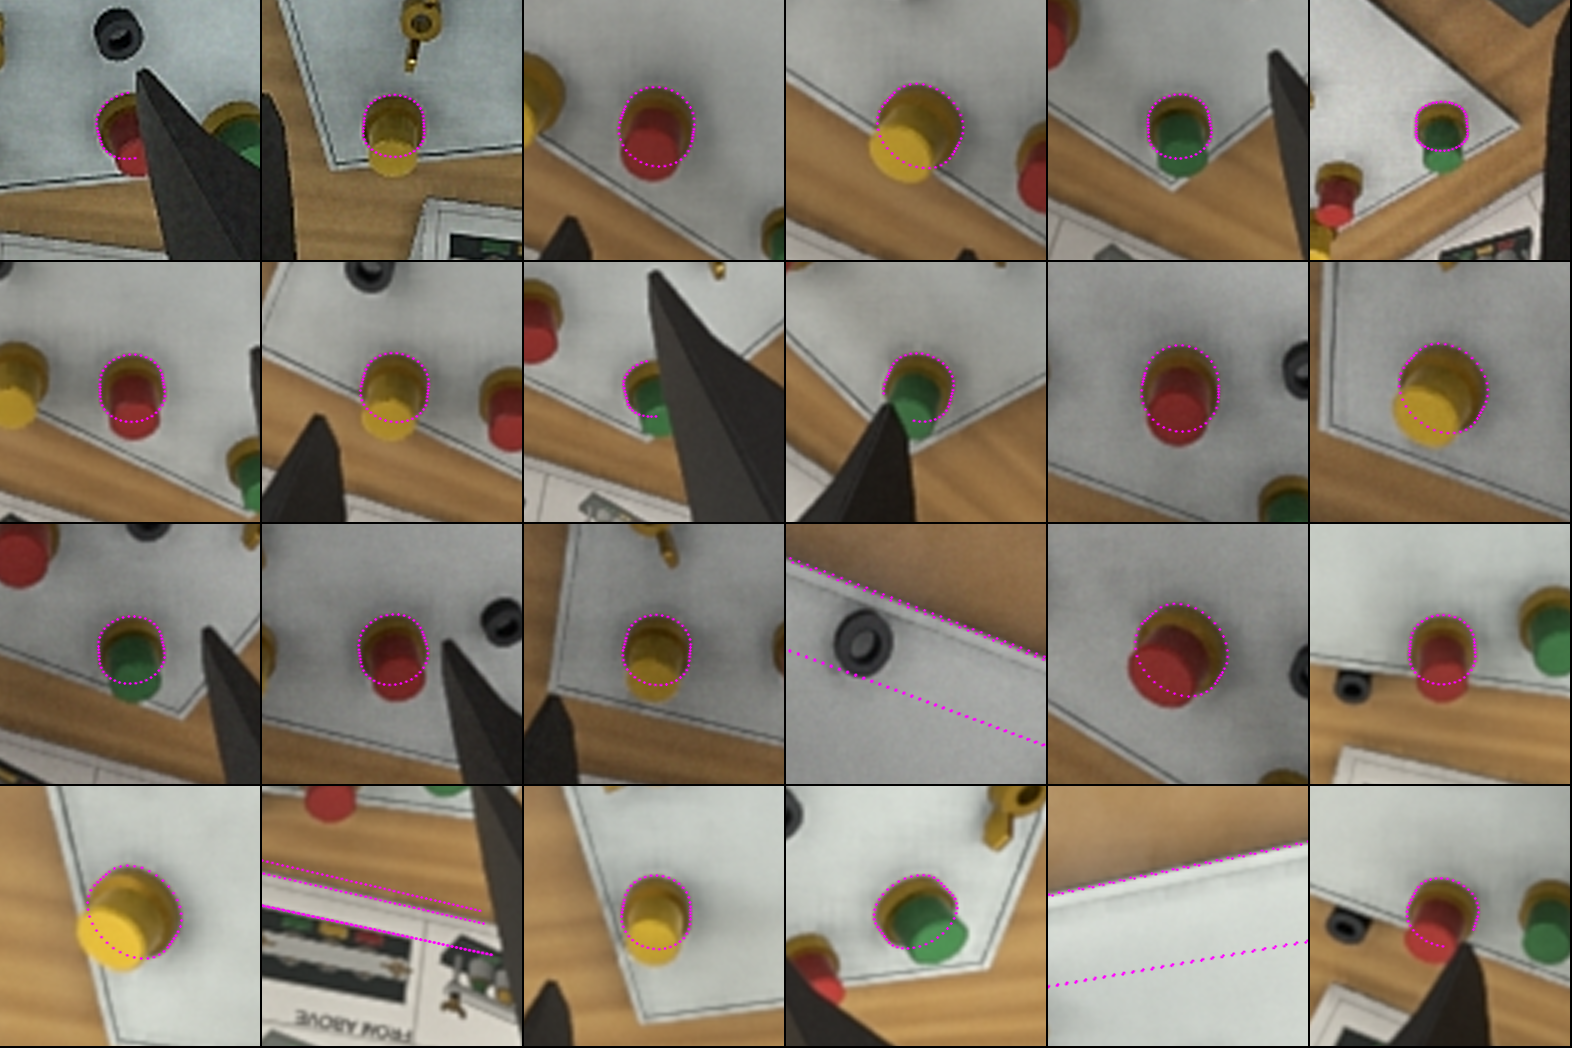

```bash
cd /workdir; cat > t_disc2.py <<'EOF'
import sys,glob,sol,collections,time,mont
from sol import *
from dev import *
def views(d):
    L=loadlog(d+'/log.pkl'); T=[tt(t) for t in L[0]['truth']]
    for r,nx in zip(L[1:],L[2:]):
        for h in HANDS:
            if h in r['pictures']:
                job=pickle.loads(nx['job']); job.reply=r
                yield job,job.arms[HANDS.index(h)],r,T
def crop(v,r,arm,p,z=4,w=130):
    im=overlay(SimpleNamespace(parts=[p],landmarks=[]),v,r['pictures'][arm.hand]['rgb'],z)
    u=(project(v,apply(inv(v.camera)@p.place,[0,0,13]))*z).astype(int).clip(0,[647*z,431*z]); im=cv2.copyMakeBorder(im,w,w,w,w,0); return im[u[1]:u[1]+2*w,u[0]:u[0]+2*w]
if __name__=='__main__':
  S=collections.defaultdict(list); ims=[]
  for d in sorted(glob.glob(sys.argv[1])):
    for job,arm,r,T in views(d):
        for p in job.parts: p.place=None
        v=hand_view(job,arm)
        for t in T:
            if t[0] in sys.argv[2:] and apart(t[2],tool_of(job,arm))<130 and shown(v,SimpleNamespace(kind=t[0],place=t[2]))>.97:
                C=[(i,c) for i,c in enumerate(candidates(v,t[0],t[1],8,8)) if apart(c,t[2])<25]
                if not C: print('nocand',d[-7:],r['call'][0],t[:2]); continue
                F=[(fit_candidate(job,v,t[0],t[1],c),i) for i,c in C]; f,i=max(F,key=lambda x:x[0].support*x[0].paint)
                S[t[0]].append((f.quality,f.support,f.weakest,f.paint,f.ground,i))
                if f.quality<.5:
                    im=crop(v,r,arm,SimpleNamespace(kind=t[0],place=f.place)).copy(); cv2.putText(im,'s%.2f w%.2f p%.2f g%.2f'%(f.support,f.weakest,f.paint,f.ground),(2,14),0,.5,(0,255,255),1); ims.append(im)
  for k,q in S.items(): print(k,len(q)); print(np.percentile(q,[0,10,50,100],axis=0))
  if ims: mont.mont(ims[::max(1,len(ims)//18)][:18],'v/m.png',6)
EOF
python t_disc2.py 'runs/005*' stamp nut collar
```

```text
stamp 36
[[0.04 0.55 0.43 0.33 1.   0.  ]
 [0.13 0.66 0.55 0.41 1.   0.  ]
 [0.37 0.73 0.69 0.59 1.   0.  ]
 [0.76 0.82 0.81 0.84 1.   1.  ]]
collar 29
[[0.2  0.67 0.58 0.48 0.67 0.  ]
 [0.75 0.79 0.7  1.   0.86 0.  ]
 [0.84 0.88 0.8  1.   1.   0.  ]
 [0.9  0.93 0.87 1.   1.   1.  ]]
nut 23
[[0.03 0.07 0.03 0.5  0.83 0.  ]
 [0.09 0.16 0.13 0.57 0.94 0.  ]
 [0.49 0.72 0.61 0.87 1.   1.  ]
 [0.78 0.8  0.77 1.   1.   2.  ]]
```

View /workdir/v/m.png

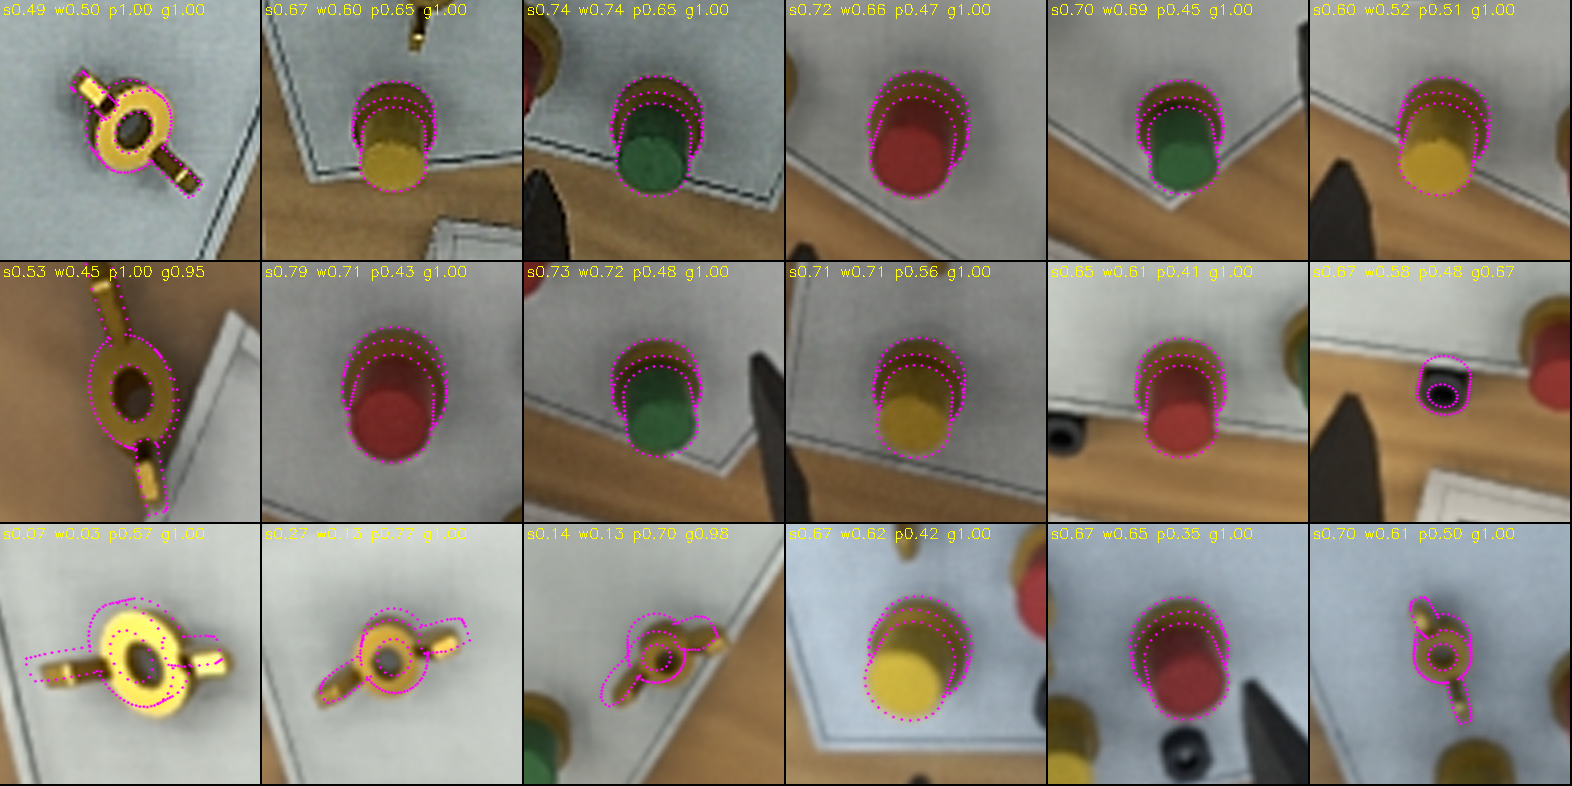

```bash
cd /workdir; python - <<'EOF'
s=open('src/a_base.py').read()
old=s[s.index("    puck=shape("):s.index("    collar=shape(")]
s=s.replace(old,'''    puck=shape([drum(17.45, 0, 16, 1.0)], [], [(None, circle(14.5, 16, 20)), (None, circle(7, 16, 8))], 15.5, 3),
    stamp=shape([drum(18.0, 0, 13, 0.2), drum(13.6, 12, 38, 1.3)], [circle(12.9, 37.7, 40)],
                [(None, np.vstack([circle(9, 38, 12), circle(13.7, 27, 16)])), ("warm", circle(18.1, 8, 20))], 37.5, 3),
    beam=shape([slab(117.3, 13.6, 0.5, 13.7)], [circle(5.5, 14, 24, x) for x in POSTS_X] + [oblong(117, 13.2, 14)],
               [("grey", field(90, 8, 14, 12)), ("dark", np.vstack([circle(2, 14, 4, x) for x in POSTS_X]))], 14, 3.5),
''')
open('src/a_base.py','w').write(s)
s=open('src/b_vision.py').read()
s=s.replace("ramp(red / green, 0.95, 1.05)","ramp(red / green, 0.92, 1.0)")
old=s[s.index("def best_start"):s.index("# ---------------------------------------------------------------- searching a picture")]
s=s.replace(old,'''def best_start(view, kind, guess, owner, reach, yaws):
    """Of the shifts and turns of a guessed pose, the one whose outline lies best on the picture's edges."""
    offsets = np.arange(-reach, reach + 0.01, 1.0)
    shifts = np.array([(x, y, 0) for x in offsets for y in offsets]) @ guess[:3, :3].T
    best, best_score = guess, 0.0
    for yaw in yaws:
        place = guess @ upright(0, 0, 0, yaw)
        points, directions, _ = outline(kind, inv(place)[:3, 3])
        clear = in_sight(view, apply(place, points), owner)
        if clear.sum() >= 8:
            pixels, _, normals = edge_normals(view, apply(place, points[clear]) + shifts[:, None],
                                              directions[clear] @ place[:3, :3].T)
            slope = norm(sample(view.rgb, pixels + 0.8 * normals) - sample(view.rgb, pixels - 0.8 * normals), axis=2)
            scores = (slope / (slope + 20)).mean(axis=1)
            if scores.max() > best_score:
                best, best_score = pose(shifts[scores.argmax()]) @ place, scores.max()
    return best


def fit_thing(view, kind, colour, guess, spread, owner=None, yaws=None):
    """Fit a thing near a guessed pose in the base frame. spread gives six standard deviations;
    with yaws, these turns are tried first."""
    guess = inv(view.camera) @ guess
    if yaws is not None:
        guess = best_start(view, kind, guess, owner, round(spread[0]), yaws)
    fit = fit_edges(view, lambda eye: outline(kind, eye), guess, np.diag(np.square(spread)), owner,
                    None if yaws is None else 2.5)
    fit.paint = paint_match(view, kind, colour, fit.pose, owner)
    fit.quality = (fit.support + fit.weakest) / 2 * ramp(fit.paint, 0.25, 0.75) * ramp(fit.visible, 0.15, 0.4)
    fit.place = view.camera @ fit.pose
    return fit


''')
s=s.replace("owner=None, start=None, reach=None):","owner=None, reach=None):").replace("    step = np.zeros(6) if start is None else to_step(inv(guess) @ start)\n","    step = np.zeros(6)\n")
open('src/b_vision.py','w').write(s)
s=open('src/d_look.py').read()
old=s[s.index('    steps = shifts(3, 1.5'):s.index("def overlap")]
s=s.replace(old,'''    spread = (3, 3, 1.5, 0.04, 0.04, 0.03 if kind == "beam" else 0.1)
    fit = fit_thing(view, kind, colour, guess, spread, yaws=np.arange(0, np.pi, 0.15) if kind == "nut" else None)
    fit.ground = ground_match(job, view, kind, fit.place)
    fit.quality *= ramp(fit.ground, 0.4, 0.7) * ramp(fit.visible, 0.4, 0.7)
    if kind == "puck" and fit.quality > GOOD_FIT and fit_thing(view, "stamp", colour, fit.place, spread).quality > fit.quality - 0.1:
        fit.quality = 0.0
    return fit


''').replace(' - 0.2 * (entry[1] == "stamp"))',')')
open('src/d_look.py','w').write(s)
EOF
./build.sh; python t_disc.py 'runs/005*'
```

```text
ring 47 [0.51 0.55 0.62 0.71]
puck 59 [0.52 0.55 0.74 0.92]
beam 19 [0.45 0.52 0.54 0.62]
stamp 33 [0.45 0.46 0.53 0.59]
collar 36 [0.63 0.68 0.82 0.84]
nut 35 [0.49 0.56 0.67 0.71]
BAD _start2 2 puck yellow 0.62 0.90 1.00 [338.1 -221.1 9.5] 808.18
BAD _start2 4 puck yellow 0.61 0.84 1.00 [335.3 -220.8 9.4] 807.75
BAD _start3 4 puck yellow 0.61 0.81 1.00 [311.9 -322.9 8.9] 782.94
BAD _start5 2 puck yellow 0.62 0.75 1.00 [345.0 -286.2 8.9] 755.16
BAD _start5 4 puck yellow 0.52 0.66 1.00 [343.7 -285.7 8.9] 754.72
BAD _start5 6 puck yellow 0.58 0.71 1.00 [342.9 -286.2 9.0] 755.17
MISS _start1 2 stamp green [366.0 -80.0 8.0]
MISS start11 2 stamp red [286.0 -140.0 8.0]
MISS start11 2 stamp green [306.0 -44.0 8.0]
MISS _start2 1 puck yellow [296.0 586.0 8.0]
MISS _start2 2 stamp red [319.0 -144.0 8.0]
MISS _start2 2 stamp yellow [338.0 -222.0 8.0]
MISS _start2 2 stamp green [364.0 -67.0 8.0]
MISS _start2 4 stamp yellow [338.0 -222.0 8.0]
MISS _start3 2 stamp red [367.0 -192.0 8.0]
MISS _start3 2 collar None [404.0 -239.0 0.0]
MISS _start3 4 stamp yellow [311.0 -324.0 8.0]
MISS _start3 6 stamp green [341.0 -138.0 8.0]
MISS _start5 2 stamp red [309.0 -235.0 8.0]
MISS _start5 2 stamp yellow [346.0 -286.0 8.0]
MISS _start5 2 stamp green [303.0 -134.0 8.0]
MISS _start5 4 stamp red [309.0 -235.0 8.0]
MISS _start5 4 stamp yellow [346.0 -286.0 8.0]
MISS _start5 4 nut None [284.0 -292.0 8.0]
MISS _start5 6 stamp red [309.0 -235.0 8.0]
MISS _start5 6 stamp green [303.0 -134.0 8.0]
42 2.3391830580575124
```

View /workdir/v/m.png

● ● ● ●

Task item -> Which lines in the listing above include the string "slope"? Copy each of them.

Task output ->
            slope = norm(sample(view.rgb, pixels + 0.8 * normals) - sample(view.rgb, pixels - 0.8 * normals), axis=2)
            scores = (slope / (slope + 20)).mean(axis=1)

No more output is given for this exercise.